Benedito Calheiros Bomfim Ex-presidente do Instituto dos Advogados Brasileiros, ex-conselheiro federal da OAB, membro da Academia Nacional de Direito do Trabalh.
É natural que todas as associações e instituições humanas apresentem falhas ou distorções. Mas aquela da qual se espera menos imperfeições é a da magistratura. Ao optar por essa nobre carreira, o candidato está ciente de que a Lei Orgânica da Magistratura exige do juiz que mantenha “conduta irrepreensível na vida pública e particular” e que lhe é “vedado freqüentar lugares onde sua presença possa diminuir a confiança e a consideração de que deve gozar o magistrado, ou possa comprometer o prestígio da Justiça”. Para a investidura no posto de ministro do STF e do STJ, a Constituição requer do candidato “notável saber jurídico e reputação ilibada”. No ato da posse, em todos tribunais superiores, o empossando jura, em sessão solene, “bem cumprir os deveres do cargo, de conformidade com a Constituição e as leis da República”. No Tribunal do Trabalho do Rio de Janeiro, compromete-se, perante o colegiado, “de pé, em voz alta”, a “bem cumprir os deveres do cargo, em conformidade com a Constituição e as leis da República”.
Os pretendentes à judicatura, salvo os oriundos do Quinto Constitucional, submetem-se a rigoroso concurso público. Embora o concurso não afira caráter, formação moral e vocação, e sim conhecimentos jurídicos e saber, pressupõe-se que o candidato preencha os requisitos éticos e morais legalmente exigidos.
Para que desempenhe a função com independência, tranqüilidade, a salvo de necessidades materiais, pressões ou temor, a Constituição e as leis do país garantem à magistratura irredutibilidade salarial, vitaliciedade, inamovibilidade, padrão de vencimentos (superior à das outras categorias) compatível com o posto, aposentadoria com os vencimentos do cargo, prisão especial e foro privilegiado (regalias estas últimas não exclusivas da magistratura), direito a porte de arma etc. Daí o respeito e a confiança depositados na pessoa e na função do juiz, cuja missão era considerada, no passado, nobilitante, intocável e até aureolada de divina. Com atribuições de julgar práticas delituosas, conflitos patrimoniais, familiares, atos de outros poderes, o Judiciário constitui-se num superpoder, até há pouco fora de controle e fiscalização.

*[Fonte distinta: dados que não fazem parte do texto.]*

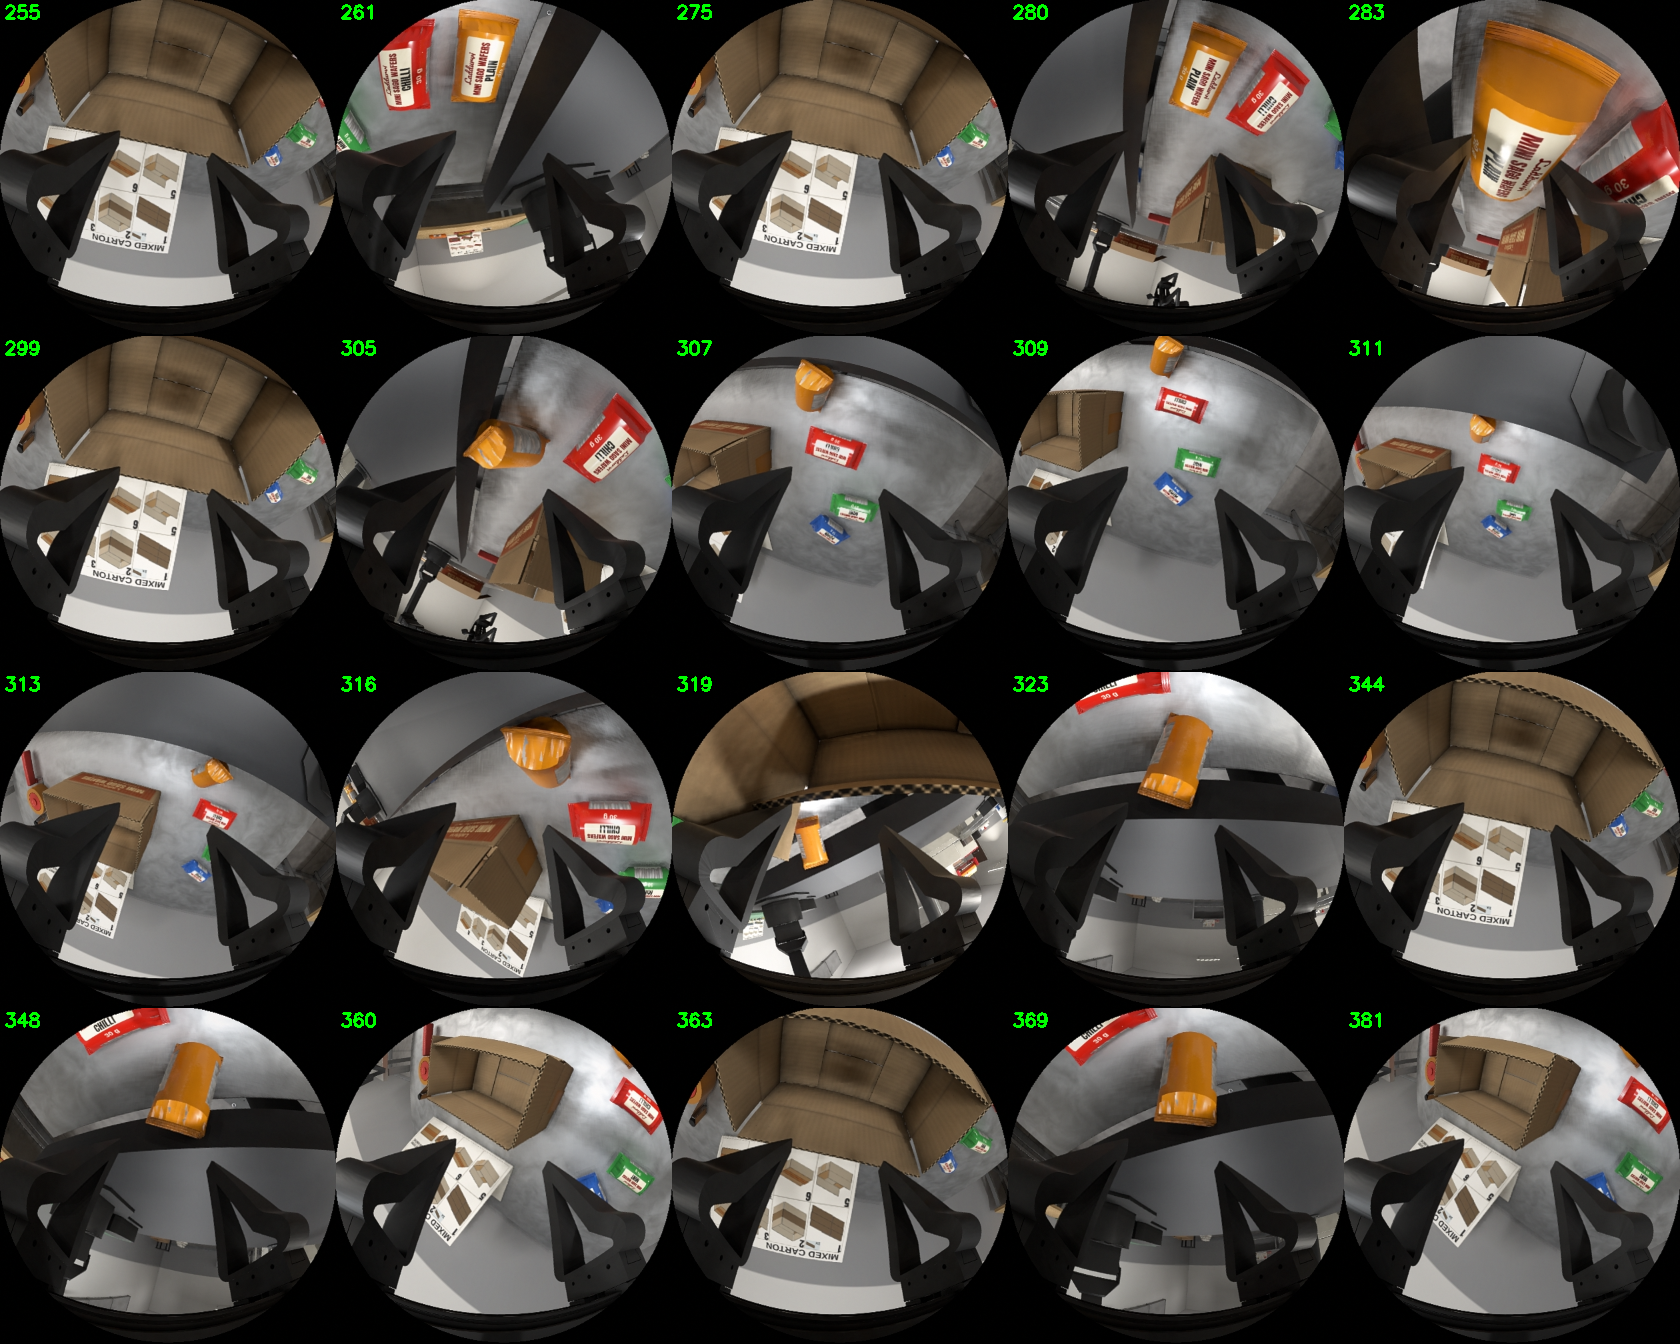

Dadas as relevantíssimas atribuições e autoridade que detém, a função do magistrado se reveste, perante a sociedade, de grande responsabilidade. Seus eventuais deslizes e desvios assumem maior gravidade do que os cometidos por quaisquer outros servidores públicos e, por isso mesmo, sua punição há de ser mais rigorosa que a cominada a quem, não tendo os mesmos deveres e obrigações, incorre em idênticas infrações ou delitos. O juiz ímprobo é o pior dos delinqüentes porque trai seu juramento, abjura sua missão política, social e institucional. Menos mal fazem à sociedade os marginais do que o magistrado venal. Rui Barbosa, que já havia estigmatizado a venalidade e o medo do juiz como “prevaricação judiciária”, advertiu: “Nenhum tribunal, no aplicar a lei, incorre, nem pode incorrer, em responsabilidade, senão quando sentencia contra as suas disposições literais ou quando se corrompe, julgando sob a influência de peita ou suborno”.
Do comum das criaturas, é humano e razoável esperar que nem sempre tenham conduta irrepreensível; do malfeitor é natural que cometa atos anti-sociais; mas do juiz, encarregado de julgar formalmente seus semelhantes, bem como atos do Executivo e do Legislativo, só se admite conduta incensurável, ilibada.
Não é incomum juízes exararem despacho ou proferirem sentença em atenção a pedido de colegas, simplesmente para agradar ou para abrir caminho à promoção, o que não deixa de caracterizar uma modalidade de suborno. O foro privilegiado e o afastamento, compulsório ou a pedido, em caso de sindicância, com vencimentos integrais, mais se assemelham a um prêmio ao magistrado infrator.
É dever de todos os advogados e magistrados éticos, que são a grande maioria, colaborar para o saneamento do Judiciário, denunciando a má conduta daqueles que, juizes ou não, concorrem com seus atos para o descrédito da classe e da entidade a que pertencem. Os que, cientes de práticas atentatórias à dignidade da Justiça, calam, contribuem para a impunidade e manutenção do atual estado de coisas, facilitam a corrupção, incentivam a degradação da instituição.
Não basta, porém, moralizar o Judiciário. É preciso, mais: erradicar a cultura que faz do juiz, e não das partes, a figura central da Justiça; mudar o critério de composição do STF; instituir eleição direta para a direção dos tribunais. É necessário, enfim, democratizar a instituição.